But, David said, “it wasn’t trivial.”

The brothers had a fairly easy time setting up the tiles on the Home Depot thing. When they tried to fit the puzzle together, however, they found that the pieces wouldn’t join properly; the warp and weft threads didn’t run smoothly from one tile to the next. The differences were vast. It was as if a tapestry had not been the same object from one moment to the next as it was being photographed. Sutures were visible. The result was a sort of Frankenstein version of the Unicorn Tapestries. The Chudnovskys had no idea why.

David, in exasperation, called up Barbara Bridgers. “Somebody has been fooling around with these numbers,” he told her.

“I don’t think so, David. Nobody around here could do that.”

David informed her that he and Gregory would need to obtain the complete set of raw data from the Leica camera. The next day, he went to the museum and collected, from Bridgers, two large blue Metropolitan Museum shopping bags stuffed with more than two hundred CDs, containing every number the Leica had collected from the Unicorn Tapestries. There were at least a hundred billion numbers in the shopping bags.

David took the subway back to Brooklyn, stopping off at a supermarket to buy some fruit. In the lab, he put his things down, and Gregory began going through them. “Where are the rest of the CDs?” he asked. One of the Metropolitan Museum bags was missing.

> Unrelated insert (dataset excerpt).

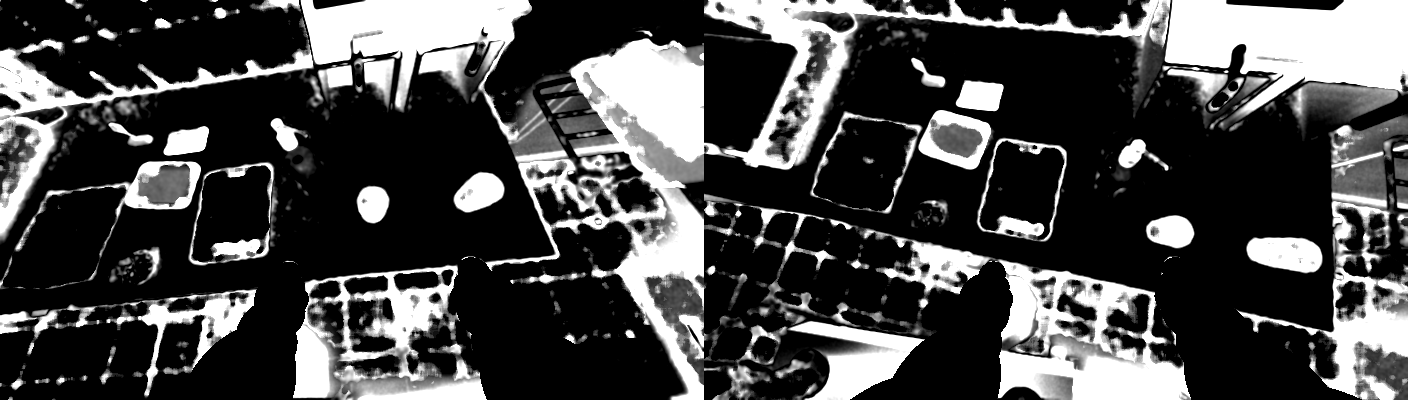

“My God! I left it on the subway,” David said. Half the Unicorn Tapestries could have been anywhere between the Upper Bronx and Far Rockaway.

They began frantically calling the subway’s lost and found. “Naturally, there was no answer,” Gregory recalled. David retraced his route. He found the Met bag sitting under the lettuce bin at the supermarket. Apart from being slightly misted, the CDs were okay.

Then the brothers really began to dig into the numbers. Working with Tom Morgan, they created something called a vector field, and they used it to analyze the inconsistencies in the images.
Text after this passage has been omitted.